View Transitions API

Experimental: This is an experimental technology
Check the Browser compatibility table carefully before using this in production.

The View Transitions API provides a mechanism for easily creating animated transitions between different DOM states, while also updating the DOM contents in a single step.

Concepts and usage

View transitions are a popular design choice for reducing users' cognitive load, helping them stay in context, and reducing perceived loading latency as they move between states or views of an application.

However, creating view transitions on the web has historically been difficult. Transitions between states in single-page apps (SPAs) tends to involve writing significant CSS and JavaScript to:

  • Handle the loading and positioning of the old and new content.
  • Animate the old and new states to create the transition.
  • Stop accidental user interactions with the old content from causing problems.
  • Remove the old content once the transition is complete.

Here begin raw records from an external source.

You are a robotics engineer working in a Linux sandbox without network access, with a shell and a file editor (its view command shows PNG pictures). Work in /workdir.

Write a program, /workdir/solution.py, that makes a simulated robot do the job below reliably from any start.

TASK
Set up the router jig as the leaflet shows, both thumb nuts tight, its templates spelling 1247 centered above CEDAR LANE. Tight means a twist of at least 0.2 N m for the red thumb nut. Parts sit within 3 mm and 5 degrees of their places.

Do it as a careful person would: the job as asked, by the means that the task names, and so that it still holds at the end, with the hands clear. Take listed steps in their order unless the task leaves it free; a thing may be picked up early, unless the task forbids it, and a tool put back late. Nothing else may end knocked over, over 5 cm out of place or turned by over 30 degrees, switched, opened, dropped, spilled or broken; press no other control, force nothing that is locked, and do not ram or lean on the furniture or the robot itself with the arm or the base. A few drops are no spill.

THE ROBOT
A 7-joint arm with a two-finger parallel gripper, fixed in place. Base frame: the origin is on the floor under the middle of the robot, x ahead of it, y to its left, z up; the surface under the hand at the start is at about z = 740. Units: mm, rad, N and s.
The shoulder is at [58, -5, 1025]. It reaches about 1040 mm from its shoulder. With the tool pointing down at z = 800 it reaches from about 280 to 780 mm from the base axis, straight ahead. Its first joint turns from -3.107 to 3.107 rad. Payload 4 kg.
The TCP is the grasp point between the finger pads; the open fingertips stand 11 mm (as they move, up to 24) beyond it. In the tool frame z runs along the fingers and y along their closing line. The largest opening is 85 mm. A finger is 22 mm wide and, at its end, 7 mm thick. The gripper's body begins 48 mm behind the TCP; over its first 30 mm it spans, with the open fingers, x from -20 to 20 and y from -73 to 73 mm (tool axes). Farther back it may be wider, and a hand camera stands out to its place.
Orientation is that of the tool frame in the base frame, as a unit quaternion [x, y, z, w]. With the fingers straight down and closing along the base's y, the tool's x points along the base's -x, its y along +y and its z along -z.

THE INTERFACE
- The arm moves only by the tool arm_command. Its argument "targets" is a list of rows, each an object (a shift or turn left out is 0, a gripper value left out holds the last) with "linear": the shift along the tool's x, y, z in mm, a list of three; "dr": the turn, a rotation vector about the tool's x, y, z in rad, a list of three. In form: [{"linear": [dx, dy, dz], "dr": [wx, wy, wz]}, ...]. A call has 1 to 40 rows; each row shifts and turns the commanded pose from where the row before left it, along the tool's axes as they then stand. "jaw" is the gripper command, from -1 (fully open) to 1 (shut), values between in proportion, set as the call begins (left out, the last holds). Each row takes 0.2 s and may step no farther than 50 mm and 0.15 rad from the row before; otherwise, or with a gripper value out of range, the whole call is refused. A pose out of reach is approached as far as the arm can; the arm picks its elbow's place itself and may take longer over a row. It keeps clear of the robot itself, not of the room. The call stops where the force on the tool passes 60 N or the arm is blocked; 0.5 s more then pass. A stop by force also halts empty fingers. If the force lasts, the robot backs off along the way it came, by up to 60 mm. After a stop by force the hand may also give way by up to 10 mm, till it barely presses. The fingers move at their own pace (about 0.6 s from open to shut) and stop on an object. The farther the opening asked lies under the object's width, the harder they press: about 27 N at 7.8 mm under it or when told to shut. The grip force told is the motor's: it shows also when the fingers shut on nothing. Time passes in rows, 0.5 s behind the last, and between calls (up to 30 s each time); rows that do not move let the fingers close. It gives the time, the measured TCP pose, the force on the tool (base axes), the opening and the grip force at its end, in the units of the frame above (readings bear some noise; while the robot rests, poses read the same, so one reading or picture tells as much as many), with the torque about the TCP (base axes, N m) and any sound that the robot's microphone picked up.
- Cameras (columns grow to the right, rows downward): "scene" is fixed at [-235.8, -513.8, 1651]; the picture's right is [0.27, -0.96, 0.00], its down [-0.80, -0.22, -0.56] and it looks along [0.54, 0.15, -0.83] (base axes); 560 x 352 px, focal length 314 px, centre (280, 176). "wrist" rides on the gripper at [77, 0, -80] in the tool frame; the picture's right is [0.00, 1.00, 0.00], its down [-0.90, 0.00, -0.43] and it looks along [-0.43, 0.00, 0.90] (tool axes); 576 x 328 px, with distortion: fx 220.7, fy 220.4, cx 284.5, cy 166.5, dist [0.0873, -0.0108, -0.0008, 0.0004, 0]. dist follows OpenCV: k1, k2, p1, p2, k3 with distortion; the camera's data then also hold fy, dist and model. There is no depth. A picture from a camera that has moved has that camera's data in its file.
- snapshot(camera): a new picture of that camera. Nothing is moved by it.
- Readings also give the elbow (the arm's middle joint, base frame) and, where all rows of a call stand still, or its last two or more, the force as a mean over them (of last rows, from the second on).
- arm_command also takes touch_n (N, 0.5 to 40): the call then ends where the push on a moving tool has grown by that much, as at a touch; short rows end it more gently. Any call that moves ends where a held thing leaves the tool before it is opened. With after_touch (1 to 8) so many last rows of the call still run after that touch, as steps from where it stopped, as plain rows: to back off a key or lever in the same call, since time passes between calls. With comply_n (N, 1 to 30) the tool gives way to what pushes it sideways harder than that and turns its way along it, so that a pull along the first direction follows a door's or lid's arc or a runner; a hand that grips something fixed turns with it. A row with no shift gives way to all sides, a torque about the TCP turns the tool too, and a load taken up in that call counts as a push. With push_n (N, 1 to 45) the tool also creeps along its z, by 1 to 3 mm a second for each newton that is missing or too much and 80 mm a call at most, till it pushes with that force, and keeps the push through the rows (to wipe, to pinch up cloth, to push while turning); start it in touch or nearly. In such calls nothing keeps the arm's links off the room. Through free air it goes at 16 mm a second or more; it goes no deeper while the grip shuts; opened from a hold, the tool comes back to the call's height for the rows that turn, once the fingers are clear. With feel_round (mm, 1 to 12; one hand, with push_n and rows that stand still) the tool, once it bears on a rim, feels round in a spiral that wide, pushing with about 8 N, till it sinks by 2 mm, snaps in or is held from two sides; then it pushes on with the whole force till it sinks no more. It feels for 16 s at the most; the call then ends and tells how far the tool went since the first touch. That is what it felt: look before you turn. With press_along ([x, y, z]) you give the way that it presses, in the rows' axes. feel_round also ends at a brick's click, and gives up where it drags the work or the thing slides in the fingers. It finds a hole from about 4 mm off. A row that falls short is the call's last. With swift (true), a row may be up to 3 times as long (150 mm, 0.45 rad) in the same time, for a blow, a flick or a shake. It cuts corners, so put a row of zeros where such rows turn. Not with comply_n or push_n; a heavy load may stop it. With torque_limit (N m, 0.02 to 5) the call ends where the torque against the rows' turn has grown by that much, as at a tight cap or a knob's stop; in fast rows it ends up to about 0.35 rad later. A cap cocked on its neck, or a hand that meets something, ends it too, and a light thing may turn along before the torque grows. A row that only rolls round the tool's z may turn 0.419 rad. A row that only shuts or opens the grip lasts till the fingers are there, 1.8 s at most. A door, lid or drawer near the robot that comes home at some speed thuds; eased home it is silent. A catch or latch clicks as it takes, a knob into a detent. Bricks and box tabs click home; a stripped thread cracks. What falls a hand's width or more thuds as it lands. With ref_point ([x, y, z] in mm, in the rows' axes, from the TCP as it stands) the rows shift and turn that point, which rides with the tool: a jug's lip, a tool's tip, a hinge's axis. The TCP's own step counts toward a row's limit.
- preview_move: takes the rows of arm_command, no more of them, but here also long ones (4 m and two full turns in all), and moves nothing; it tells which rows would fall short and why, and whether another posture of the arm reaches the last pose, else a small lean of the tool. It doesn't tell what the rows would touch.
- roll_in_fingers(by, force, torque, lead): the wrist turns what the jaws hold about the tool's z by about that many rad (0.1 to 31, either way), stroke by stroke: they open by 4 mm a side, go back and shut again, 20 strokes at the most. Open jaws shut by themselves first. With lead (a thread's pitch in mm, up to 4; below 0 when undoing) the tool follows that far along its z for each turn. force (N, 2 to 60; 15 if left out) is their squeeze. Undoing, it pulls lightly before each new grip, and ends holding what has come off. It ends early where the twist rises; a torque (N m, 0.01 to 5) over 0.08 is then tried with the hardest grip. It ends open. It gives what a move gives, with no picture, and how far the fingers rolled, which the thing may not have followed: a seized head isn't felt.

There is also the major issue of accessibility issues caused by having the new and old content both present in the DOM at once, such as loss of reading position, focus confusion, and strange live region announcement behavior. And cross-document view transitions (i.e. across different pages in regular web sites) are impossible.

The View Transitions API provides a much easier way of handling the required DOM changes and transition animations.

Note: The View Transitions API doesn't currently enable cross-document view transitions, but this is planned for a future level of the spec and is actively being worked on.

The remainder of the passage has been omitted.